I can't think of a single production problem that can't be replicated with a unit test. If you're seeing a problem in production, you need to fix it. How do you fix it? You write a test that replicates the problem and then fix the code, which fixes the test.


> If you write comprehensive unit tests, it is not easy to have bugs in golang.

First you claimed before that unit tests will catch your subtle concurrency bugs before they happen, and that's just not often the case. They are subtle, might involve many systems and weird edge cases and often don't get caught BEFORE they happen. Of course anyone can write a test to replicate the problem after seeing it in production and spending hours/days debugging it.

More importantly, "Write comprehensive tests" is technically a strategy to avoid any bug ever. You can tell C programmers not to segfault by writing comprehensive tests but that doesn't negate the point that the language makes it easy to write segfaults. "Write more tests" is not a rebuttal to saying C makes some classes of errors easy to write. Writing comprehensive tests often takes a lot of time, is often not prioritized by companies, and is especially hard with distributed systems, concurrency, mocks and complex applications. If we just said "git gud noob" in the face of error prone and difficult abstractions, we might as well all be using assembly.

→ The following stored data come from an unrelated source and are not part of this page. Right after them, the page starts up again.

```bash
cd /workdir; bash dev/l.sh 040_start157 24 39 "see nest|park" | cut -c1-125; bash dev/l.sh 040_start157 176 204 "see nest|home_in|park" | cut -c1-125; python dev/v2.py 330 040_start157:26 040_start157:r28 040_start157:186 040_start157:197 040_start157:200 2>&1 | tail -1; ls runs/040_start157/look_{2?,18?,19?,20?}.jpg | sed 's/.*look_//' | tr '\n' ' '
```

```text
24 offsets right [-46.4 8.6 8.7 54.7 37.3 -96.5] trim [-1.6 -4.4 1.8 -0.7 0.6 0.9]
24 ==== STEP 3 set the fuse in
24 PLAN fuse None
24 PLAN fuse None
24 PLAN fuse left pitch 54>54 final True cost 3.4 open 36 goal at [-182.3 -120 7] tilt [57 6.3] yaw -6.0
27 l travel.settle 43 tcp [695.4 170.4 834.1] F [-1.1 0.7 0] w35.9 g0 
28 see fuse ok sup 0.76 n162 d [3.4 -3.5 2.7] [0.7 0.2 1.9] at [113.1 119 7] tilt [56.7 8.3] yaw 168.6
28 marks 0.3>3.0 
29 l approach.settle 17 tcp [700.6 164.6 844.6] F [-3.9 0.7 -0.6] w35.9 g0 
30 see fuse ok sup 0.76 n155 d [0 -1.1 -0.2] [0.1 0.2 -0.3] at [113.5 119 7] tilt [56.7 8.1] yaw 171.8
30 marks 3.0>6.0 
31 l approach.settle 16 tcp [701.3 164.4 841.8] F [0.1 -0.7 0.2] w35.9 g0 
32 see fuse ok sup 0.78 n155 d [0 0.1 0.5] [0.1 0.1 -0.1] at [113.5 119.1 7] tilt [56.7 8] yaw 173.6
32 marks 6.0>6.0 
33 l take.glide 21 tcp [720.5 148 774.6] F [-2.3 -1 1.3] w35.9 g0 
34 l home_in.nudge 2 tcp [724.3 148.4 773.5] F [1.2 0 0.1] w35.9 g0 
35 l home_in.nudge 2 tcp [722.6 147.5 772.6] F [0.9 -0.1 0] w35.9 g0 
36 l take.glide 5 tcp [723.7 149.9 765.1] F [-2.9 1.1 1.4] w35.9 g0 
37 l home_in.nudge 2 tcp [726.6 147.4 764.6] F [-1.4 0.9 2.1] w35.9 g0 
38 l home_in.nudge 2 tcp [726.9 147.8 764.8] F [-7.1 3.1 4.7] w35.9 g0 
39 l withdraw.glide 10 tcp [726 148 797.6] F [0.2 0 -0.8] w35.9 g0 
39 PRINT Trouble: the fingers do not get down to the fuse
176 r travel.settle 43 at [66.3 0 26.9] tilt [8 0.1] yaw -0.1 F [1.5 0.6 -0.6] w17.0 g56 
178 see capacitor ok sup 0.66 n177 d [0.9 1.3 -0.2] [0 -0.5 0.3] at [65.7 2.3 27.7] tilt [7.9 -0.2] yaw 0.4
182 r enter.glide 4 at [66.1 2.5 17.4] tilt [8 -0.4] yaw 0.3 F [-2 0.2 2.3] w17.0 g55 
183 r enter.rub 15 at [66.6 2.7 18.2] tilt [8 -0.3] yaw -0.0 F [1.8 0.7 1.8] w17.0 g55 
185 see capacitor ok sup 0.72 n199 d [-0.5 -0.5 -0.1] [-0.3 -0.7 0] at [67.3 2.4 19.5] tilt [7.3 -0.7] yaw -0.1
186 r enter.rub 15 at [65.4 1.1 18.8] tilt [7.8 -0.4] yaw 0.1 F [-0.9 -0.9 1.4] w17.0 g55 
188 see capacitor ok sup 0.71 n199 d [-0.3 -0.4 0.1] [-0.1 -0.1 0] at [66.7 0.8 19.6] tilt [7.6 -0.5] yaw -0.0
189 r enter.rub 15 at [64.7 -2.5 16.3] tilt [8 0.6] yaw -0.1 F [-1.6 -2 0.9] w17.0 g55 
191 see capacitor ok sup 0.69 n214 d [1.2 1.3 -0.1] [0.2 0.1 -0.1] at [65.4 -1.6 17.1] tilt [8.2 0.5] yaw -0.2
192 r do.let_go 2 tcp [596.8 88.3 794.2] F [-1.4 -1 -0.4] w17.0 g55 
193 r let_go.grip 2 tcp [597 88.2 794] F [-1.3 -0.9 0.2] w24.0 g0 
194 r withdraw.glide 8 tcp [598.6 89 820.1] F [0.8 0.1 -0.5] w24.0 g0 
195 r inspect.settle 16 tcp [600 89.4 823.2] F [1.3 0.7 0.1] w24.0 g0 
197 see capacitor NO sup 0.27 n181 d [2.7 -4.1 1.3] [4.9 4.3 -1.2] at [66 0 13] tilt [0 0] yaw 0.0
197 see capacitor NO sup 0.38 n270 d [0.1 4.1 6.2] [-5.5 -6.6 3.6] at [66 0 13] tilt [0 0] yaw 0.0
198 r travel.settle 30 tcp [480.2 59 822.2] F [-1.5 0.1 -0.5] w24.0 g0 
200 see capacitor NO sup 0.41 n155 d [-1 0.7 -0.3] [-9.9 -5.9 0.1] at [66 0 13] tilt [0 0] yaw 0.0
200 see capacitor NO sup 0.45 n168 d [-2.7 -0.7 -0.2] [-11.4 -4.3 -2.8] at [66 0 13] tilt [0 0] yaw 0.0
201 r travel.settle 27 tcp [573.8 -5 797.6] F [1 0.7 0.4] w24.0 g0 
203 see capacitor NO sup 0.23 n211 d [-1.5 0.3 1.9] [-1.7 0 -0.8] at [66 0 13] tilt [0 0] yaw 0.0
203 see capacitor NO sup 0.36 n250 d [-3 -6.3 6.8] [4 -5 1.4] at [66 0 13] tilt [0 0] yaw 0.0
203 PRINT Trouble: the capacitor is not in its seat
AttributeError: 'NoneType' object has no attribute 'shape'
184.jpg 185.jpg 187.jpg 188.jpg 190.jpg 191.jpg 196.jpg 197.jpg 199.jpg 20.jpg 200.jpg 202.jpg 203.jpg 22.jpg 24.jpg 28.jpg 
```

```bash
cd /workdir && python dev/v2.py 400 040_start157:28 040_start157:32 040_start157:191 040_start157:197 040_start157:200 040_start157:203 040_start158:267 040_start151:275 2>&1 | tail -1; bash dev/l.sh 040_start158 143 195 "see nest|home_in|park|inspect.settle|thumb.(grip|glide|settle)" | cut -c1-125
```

Why are you comparing golang to C?


Your replies here have been less than useless. I clicked on your profile and saw you were "founder and CEO" of some company.

I guarantee you I won't be using your product. Just something to consider.


Thank you for sharing your perspective. I genuinely appreciate honest feedback. My goal is always to add value to discussions, but it seems I’ve fallen short in this instance. If there’s a specific way I could clarify or improve my comments, I’d be grateful to hear it.

Regarding my company, I respect your decision, but I hope that if our paths cross again, I might have the opportunity to change your mind through actions that demonstrate the value we provide to our customers.


value := int16((any(0xcafe)).(int))


Then you have not worked on complicated systems.


Why would anyone even say this to someone? Totally rude.


Reading through the thread, I can tell you have depth of experience.

Perhaps bringing it down a notch could help you connect with others’ perspectives as well.


If people were actually sharing perspectives (like the guy above), that would be fantastic.


The original comment was about how concurrency expands / makes it easier for there to be errors in go (which avoids LOTs of other errors just with compile time / type safety stuff).

"very easy to have bugs when working with channels and the way it handles errors etc"

If you've done some programming you'll find this to be true. You have to think a LOT harder if doing concurrency, and you generally have to do a lot more tests.

Go - WITHOUT that much testing, is often surprisingly error free compared to more dynamic languages just out of the box both language side and how a lot of development happens. Python by contrast, you can have errors in dependencies, in deployment environment (even if code is fine), based on platform differences (tz data on windows), and plenty of runtime messes.

Channels are not as default safe / simple after compile as a lot of other go.

Try programming without channels in go and this may become clearer.